The Fairness of the U.S. Tax Code

A tax code is an important consideration not only by governments and employers, but also by employees and citizens. Taxes include payroll, income, sales, property, sales, capital gains, imports, dividends, estates and gifts, as well as various fees. It is the responsibility of every citizen to understand how the tax system operates because this can affect them in a number of ways. Taxes are a monetary assessment that is enforced on businesses and individuals by the legislative arm of the government. A tax mistake is likely to affect the business or person direly in terms of finances and legal implications. As such, tax laws are very critical to the American people. Tax regulations are put in place in order to prevent and protect chaos from occurring. A progressive tax system helps to restrain disparities in income and makes public services and systems available to all citizens. The US tax system is designed to be progressive (Sewalk & Leaman, 2014). By a progressive tax system, it implies that the proportion of income that an individual pays in taxes increasing with increasing income. Consequently, those with higher incomes pay more in total taxes and also pay a higher rate of taxes (Durante, Putterman, & Weele, 2014). The principle essence of a progressive system of tax can be conceptualized as fairness where people pay based on their income. However, evidence suggest that some elements of the US tax system are progressive while others are not and as it can be argued that the US tax system is partly fair and partly unfair.

Background

Before 1776, the various American colonies were subject to taxation regimes by the United Kingdom. The US federal government under the VIII of the Articles of Confederation Article did not have the authority to tax. The US Constitution that was adopted in 1787 authorized the federal government henceforth to lay and collect taxes. Some types of tax revenues were to be given to the states in proportion to population. Throughout the 1800s, tariffs were the principal forms of the federal tax. The first federal income tax in US was adopted as part of the 1861 Revenue Act (Menarini & Swenson, 2015). Consequently, the tax lapsed following the American Civil War. In 1913, the ratification of the Sixteen Amendment of the US Constitution permitted the federal government to levy an income tax on labor and income. It included individual and corporate income taxes. The tax allowed deduction from business expenses and few non-business deductions. The language used was derived from prior laws as “all income from whatever source derived” (Durante, Putterman, & Weele, 2014).

The tax law was expanded in 1918 to include a foreign tax credit as well as more comprehensive definitions of deduction items and income. Federal taxes were expanded largely during the World War 1. A series of fundamental income tax cuts were undertaken in the 1920s up to the time of the great depression of 1929. However, taxes were raised again following the depression and during the World War II. In 1986, the Congress adopted a major expansion of the income tax portion with little modification of the income tax portion of the internal Revenue Code (Sewalk & Leaman, 2014). The Tax Reform Act of 1986 substantially lowered tax rates, eliminated the lower individual tax rate for capital gains, adopted sweeping expansions of international rules, made significant expansions of the law, and added significant inventory accounting rules. By and large, there have been frequent modifications of the federal income tax rates with 34 changes occurring within a period of 97 years between 1913 and 2010 (Harrison, 2015).
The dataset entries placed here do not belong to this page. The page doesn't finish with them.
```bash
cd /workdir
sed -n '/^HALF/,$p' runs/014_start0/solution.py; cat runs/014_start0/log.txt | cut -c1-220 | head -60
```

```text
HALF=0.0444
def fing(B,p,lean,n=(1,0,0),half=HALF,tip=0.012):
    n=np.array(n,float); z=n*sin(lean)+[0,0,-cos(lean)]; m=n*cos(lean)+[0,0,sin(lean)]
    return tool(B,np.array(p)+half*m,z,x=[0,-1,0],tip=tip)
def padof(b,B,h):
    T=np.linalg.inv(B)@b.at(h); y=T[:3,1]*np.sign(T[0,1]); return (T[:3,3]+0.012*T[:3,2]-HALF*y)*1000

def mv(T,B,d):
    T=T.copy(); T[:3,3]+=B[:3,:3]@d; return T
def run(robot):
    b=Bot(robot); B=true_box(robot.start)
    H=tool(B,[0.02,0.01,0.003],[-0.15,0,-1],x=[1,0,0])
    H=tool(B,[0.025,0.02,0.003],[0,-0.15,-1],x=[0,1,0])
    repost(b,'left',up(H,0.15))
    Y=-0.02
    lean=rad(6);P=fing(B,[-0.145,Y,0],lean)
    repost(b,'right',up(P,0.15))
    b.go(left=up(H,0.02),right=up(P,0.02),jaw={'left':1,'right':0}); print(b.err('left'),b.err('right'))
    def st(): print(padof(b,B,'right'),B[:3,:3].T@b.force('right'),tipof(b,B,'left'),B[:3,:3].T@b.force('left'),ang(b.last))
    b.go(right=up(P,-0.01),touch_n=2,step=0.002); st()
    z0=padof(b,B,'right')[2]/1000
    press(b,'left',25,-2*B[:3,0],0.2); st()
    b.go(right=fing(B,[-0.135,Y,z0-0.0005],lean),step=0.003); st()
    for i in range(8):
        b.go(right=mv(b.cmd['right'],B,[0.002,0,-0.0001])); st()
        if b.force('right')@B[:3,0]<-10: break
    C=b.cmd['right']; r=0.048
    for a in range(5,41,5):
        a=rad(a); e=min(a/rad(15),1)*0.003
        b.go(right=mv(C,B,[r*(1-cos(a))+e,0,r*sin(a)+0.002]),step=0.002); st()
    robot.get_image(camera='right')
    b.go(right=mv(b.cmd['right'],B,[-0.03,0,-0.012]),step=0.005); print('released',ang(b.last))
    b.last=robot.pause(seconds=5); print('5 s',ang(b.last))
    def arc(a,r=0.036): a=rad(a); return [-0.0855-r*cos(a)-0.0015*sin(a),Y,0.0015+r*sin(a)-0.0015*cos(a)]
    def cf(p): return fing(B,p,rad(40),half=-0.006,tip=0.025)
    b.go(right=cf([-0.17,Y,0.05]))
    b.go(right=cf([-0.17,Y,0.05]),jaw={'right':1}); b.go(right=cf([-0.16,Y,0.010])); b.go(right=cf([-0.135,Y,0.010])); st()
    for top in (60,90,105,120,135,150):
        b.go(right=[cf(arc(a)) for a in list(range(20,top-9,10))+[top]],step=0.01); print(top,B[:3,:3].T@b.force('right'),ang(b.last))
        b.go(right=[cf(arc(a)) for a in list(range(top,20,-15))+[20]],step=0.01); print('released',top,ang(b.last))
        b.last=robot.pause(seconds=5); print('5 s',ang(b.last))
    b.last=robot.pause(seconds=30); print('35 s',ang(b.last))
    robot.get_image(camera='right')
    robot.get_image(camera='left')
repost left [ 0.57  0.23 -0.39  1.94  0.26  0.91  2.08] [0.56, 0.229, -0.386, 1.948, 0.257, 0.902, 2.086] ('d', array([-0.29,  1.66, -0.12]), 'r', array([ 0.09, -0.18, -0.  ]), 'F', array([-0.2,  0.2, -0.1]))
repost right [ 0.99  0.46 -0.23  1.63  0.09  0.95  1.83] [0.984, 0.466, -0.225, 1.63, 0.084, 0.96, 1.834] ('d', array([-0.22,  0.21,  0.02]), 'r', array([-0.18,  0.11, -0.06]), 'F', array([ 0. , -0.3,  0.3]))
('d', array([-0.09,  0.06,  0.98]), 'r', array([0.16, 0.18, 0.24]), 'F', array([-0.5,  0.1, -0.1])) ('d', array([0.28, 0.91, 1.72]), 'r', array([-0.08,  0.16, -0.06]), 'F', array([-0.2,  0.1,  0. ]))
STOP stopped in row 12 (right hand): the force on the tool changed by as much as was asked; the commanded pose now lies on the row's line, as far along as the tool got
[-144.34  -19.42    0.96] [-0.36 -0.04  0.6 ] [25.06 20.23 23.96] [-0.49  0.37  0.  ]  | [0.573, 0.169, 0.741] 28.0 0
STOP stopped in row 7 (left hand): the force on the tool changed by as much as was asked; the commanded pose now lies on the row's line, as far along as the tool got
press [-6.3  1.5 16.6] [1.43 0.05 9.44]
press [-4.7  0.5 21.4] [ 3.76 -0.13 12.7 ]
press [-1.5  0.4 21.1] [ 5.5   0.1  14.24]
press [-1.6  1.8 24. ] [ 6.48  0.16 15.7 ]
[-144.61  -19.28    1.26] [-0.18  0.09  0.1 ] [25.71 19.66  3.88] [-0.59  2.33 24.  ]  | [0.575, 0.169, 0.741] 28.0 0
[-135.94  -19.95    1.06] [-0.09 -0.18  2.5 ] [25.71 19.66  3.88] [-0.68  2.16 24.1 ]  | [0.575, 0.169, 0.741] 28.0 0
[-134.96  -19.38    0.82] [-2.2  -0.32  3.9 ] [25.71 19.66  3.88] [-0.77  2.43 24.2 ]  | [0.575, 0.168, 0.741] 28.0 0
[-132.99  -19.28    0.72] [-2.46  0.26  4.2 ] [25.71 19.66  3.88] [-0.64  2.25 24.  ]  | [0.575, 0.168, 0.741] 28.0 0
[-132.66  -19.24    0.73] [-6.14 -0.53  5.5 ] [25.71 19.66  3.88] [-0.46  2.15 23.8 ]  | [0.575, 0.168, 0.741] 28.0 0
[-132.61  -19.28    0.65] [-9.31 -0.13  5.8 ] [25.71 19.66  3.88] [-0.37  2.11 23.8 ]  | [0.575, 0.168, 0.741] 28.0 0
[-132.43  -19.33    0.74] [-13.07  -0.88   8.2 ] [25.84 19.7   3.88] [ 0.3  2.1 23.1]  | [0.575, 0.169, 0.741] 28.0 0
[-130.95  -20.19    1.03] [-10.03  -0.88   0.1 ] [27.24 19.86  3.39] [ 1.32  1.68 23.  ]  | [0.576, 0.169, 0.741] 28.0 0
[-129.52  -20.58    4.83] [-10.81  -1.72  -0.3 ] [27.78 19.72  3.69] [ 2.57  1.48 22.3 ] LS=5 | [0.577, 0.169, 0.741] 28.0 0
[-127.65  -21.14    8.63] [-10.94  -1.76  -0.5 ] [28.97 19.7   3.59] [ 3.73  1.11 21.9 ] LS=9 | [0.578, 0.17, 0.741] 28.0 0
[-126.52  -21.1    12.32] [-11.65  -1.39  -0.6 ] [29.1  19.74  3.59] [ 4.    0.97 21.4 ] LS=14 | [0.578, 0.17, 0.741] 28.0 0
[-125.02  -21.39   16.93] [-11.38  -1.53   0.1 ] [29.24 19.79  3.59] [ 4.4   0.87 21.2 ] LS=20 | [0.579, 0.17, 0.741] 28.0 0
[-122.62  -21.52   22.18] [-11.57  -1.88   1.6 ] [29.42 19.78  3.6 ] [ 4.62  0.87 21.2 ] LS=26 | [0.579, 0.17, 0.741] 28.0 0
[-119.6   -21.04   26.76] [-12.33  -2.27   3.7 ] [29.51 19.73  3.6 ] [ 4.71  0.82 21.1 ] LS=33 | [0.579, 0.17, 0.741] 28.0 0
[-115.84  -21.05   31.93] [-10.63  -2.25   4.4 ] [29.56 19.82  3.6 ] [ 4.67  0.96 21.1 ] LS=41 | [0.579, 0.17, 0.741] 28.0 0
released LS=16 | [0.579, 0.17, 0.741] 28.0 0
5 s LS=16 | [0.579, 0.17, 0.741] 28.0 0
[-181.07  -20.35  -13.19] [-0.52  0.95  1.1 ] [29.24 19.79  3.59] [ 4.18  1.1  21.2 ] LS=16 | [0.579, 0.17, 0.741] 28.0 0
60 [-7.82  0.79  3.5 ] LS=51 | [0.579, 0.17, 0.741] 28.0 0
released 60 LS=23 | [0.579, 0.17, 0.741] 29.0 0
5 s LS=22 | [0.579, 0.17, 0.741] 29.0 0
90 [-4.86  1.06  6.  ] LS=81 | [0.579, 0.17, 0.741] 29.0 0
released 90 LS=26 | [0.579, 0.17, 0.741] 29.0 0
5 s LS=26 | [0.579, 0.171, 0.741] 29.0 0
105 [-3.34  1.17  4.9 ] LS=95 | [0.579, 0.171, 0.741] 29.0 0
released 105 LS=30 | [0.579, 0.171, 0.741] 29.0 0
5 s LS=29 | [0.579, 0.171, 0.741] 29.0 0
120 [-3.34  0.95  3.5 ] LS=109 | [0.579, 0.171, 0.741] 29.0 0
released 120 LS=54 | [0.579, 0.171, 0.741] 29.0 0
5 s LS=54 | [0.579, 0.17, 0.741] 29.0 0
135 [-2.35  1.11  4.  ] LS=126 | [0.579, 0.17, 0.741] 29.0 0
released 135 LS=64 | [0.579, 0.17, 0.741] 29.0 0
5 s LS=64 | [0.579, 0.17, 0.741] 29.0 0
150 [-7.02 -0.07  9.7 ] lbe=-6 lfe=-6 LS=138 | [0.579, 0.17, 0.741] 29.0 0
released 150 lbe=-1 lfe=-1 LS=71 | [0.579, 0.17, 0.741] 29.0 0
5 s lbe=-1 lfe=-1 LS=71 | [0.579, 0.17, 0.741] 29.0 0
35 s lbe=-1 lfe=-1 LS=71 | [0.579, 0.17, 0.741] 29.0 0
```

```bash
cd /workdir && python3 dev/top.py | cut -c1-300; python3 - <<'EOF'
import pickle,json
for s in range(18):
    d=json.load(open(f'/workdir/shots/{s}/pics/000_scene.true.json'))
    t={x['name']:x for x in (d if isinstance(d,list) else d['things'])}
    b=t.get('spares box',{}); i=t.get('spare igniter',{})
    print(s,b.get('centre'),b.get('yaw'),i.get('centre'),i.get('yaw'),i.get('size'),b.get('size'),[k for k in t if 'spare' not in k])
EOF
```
The Problem of Income Inequality

Although the US income tax system is designed to be progressive where tax rates should increase in steps as income rises, recent evidence has revealed that this is no longer actually the case on the ground. For decades, the progressive tax system in US has helped to restrain disparities in income and has helped to make public services and systems available to all citizens (Hess & Meyer Alexander, 2015). However, today the system has largely eroded with many multi-billionaires and millionaires paying lower tax rates than the average American households.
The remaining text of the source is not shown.